Esta poesía en acto, entonces, este acto en poesía, es la facturación de un ritual y de su correlato: el sacrificio. Facturación que es fractura, divertimento, exabrupto. El último comensal se ríe entre lámparas de piedra cristalina que oyen sus carcajadas y que le responden. Un espíritu es otro espíritu es otro espíritu es otro espíritu. En las dintornantadas barajas de la noche, tres deidades imponentes se confunden: la esposa toma prestado el rostro de la madre, la hermana adquiere la corporeidad infinita de la esposa. El lastimado transita por la fiebre entre estos espejismos. Delira entre los promontorios ceremoniales como la carne bajo el escalpelo. El corazón de la fiesta es el despedazamiento del dios entre el golpeteo danzario y demencial de los maniquíes. La prehistoria sagrada de la flauta. Pero no como Osiris, para ser reconstruido, sino como Orfeo, abierto para siempre a la vivisectualidad de la mirada, a la imposibilidad del regreso. La représentation malgré ocurre ante un ojo que no es el ojo que mira, sino el mismo retroceso de la mirada que se desentiende del ojo, así como el ojo se ha desentendido de la mirada. Pero aquí no hay delante ni detrás, no hay arriba ni abajo.
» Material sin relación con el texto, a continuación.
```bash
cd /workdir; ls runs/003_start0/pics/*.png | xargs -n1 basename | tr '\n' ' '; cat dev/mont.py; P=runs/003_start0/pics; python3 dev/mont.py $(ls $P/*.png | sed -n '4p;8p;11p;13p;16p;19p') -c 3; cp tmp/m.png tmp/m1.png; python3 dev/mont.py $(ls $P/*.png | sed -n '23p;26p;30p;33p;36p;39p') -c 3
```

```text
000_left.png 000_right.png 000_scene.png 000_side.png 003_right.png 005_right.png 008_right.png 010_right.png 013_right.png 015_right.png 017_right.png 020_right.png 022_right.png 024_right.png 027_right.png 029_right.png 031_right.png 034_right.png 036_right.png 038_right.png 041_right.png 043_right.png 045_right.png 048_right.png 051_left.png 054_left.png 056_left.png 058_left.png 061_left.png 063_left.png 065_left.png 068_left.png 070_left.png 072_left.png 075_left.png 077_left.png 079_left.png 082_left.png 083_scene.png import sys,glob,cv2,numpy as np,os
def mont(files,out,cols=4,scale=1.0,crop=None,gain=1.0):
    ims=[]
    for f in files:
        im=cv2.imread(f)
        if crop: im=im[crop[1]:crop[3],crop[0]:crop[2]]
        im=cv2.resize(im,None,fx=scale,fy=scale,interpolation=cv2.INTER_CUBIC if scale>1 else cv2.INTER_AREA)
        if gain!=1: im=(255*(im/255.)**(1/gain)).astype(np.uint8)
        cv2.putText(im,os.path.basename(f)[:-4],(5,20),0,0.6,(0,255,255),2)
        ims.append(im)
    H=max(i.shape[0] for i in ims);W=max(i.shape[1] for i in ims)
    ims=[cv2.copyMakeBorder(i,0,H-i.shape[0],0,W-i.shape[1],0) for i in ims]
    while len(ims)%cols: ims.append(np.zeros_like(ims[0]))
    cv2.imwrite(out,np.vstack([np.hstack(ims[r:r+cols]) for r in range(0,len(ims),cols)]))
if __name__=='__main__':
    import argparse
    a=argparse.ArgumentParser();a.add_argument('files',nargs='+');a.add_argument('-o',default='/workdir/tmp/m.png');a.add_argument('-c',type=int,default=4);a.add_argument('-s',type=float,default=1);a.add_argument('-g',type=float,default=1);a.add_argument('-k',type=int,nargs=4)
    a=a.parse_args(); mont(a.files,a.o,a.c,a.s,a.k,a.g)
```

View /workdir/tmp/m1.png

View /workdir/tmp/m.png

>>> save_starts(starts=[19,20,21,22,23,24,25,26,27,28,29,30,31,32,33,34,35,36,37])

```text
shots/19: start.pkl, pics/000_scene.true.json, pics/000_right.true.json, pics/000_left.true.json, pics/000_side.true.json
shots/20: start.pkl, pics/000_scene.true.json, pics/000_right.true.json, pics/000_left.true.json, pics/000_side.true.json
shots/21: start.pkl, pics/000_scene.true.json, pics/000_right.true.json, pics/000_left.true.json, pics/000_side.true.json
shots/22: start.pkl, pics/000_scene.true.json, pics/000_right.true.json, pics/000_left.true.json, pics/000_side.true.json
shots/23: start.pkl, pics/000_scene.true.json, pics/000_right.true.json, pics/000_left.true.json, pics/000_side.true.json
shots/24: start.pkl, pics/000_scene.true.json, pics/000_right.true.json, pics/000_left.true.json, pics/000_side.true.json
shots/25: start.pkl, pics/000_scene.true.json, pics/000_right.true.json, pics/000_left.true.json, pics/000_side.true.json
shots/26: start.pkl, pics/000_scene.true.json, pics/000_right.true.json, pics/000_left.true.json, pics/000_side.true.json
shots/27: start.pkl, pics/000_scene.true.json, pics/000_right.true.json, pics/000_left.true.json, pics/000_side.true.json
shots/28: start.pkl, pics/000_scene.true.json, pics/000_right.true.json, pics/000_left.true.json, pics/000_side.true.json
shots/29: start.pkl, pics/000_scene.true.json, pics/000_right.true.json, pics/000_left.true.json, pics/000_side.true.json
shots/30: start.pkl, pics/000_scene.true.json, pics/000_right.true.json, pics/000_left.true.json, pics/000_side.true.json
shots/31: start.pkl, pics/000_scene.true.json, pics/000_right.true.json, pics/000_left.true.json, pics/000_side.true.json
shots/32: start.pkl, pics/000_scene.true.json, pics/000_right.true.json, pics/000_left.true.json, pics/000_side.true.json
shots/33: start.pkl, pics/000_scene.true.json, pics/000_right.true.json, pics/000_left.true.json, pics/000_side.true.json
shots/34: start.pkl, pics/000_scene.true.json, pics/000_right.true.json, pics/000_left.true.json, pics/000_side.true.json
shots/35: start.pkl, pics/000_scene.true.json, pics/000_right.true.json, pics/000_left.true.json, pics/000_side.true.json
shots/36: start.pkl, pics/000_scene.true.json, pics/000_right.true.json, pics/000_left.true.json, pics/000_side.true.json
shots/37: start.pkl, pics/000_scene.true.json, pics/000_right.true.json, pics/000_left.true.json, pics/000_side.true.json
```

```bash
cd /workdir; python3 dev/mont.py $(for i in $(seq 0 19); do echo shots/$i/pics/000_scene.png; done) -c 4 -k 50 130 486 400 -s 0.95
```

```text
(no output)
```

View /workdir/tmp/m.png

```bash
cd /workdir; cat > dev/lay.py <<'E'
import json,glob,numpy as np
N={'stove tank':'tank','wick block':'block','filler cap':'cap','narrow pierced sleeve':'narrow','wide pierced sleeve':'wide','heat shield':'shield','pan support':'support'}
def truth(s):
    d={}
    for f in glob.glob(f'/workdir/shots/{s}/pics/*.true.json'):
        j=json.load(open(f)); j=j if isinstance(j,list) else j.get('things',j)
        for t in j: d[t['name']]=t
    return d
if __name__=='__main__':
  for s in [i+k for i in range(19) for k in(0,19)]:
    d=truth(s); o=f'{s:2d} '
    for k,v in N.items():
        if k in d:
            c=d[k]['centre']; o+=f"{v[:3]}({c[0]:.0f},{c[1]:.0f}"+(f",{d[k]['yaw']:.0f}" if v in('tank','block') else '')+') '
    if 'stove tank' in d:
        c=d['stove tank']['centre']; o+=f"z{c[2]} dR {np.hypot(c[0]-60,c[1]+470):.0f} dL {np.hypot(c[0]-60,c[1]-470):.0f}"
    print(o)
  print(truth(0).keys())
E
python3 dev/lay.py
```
El falso paso no sólo pierde el camino, sino que se reencuentra consigo mismo para mejor perderse en la soledad multitudinaria de la neurosis. Trastorno fundamental que no se acoge a ninguna terapéutica, porque es el médico mismo el que está loco. La máquina que ríe ha visto el contorno exacto de su poder y ha saludado lo que desconoce. El ojo extirpado (ojo que es cuerpo) crece entre los pliegues de la escalera, como un habitante geométrico que vive a su gusto (por el momento) en el no mundo rocambolesco de las márgenes, en el allende de las ciudades o de los mundos. La letra, libre, absoluta, jubilosa, incendia y se incendia, llamando con sus campanillas enloquecidas a lo que ya no puede responderle, pues las condiciones de la felicidad eran el éxodo y la herida. Pero la herida es eterna, como es eterna (ello único eterno) la ruptura que dobla a la inmortalidad y que la convierte en acto. Los símbolos han comenzado a reírse para sus adentros, y la única reminiscencia de su risa es la palidez jaspeada de los signos. Es inútil llamar, golpear, salmodiar, gemir. En el cuarto del confín (en lo último de lo último) no hay nadie.